Related: How To Position Yourself as a Peer (and Stay Out of the Dreaded "Pair-Of-Hands" Trap)

Here's a few reasons to be on the lookout for as to why a client might hire you and pay you well while having zero intention of allowing you to influence them:

1. They want an "outside point of view" to bolster a decision they already had made

In many cases, a client already knows what they want to do but they have a hard time convincing others. This is the time they might hire a consultant so that they can have the consultant's "expert point of view" to further their own decision.

I had a client who hired me to help with an organization design project to deal with the unequal spans of control among the senior executives. She saw it and so did everyone else. My assessment was a way to help her influence the change that she saw but the CEO didn't care about. So after the team invested a ton of time redesigning the organization to balance spans of control, within literally a month it returned to exactly the way it was, with one leader having almost all of the lines of business.

2. They want you to do their performance management work for them

Many coaches are brought in to help turn around the performance of a leader who is extremely questionable and doesn't show a lot of teachability. As coaches, we know that this is not the best candidate for coaching. But the leaders will still hire us and pay us well because they have a hard time holding their own direct reports accountable and using their own performance management processes. So we're brought in. 

3. They need to satisfy the directive of a board to hire a consultant or coach

Many boards will ask a new CEO to hire a consultant to get an objective view of the organization and help that CEO prioritize their efforts. Or a board might ask for a consultant during times of major transition or extreme pressure.

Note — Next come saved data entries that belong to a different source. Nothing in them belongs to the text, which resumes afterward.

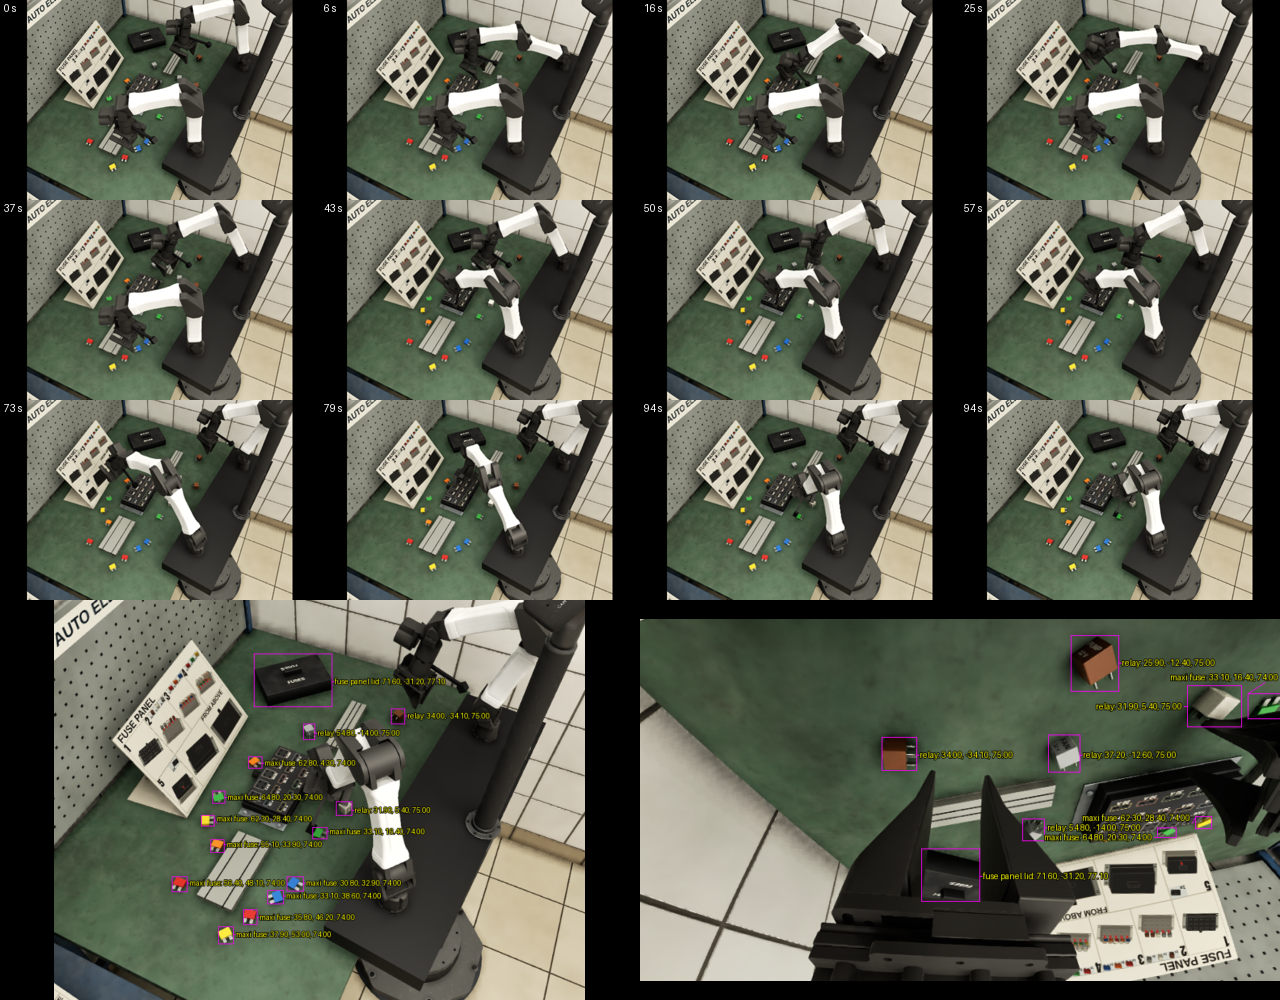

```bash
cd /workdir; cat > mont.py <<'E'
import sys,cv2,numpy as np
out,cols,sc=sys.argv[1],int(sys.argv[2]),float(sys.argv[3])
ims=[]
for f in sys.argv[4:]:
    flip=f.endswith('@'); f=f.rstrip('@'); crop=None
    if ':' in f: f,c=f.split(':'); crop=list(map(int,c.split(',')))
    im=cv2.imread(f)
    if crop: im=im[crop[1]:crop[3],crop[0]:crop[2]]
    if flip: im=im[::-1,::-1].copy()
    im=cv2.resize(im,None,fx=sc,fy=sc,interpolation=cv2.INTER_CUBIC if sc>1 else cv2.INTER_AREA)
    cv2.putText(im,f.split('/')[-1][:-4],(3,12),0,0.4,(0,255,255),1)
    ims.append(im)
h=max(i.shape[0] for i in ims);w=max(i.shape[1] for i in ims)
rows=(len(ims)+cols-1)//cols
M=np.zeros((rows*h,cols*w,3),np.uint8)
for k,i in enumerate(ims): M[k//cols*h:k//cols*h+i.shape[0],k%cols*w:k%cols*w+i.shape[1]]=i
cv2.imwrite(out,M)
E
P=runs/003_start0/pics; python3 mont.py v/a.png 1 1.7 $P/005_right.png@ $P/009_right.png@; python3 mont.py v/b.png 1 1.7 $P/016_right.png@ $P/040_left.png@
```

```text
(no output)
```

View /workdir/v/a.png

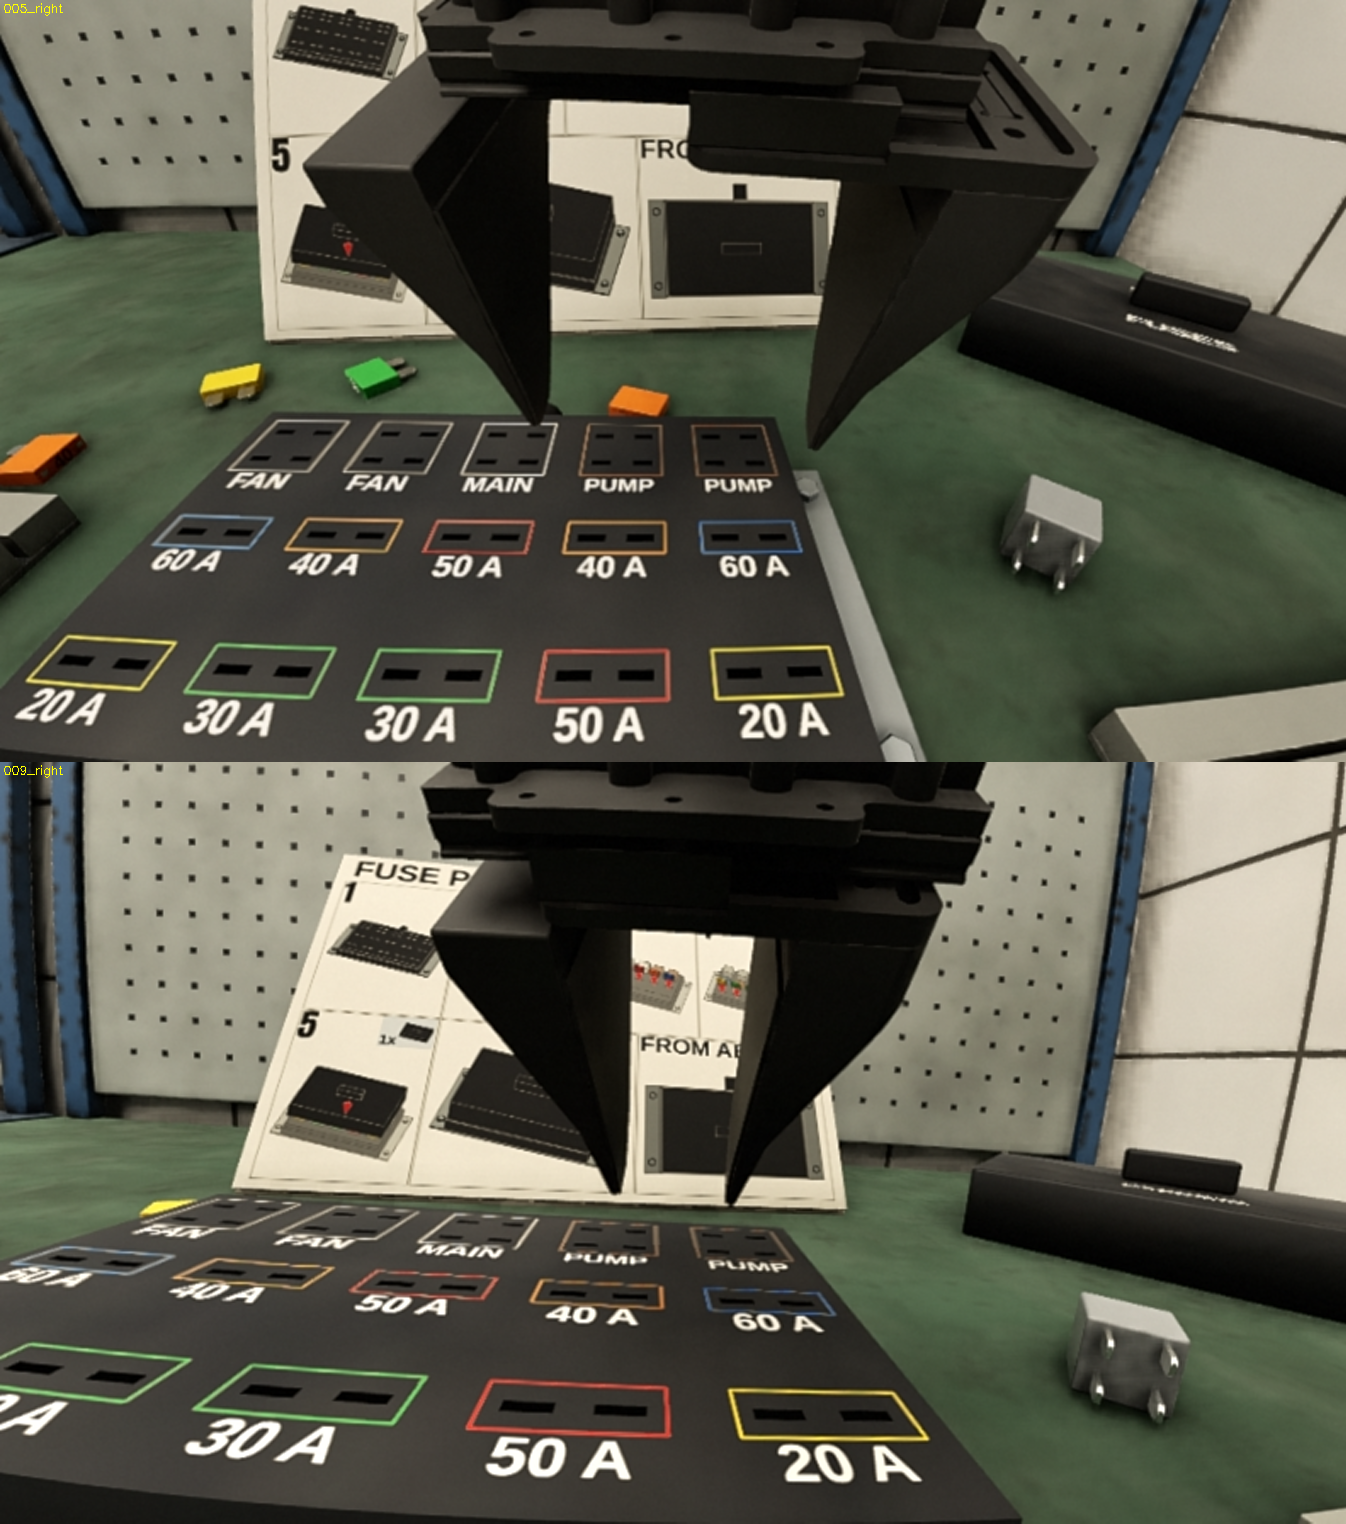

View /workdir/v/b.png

The hard thing is that the board wants the consultant and the CEO doesn't. They hire you to "check the box" for the board or to give themselves time to figure out what they want to do irregardless of what you might uncover. 

One of my worst consulting assignments was when I was hired by a holding company to help address the employee engagement challenges of their daughter company. The daughter company had extremely harsh and many times unethical people practices that were designed to maximize profit and executive bonuses at the expense of the employee's lives. When the feedback was presented to the daughter company leadership, they didn't care. They cancelled the action planning session. But I was hired by the parent company who did care. And wound up removing almost every single one of the senior leaders of the daughter company.

4. They want the illusion of change without having do the hard work of change

At the end of the day, consultants and coaches are change agents. We bring to the surface what myths, stories, leadership and operating practices need to matured in order to match the development stage of the leader and company.

Which many clients don't want to do. They may believe what got them here won't get them there but they trust and like what got them here. So they hire you to make themselves feel like they are open to change while resisting what you suggest to create the change.

The Bottom Line

As personally powerful consultants and coaches who want to make money and a difference, we have to make sure our money fears don't get in the way of assessing future clients and our long-term potential with them.

Related: 10 Questions to Determine if a Client is Worthy of You

When contracting for work with a potential client, make the evaluation process a two-way street. It's not just about how well you put a proposal together with compelling options and value-driven fees. It's almost about the conditions a client will create in order for you to your best work. 

Ask yourself when meeting a future client three things:

  • Is my expertise RELEVANT - meaning am I the right person for the needs that this client has? 
  • Is my expertise TIMELY - meaning that the client is ready to invest their time and energies towards creating the change that they say that they want?
  • Am I the right FIT - meaning that my stance on what it takes to create growth and change aligns with my clients and they will allow me to make a difference with them?

Without these things in place, you may land the work but lose your happiness and self-confidence in the process.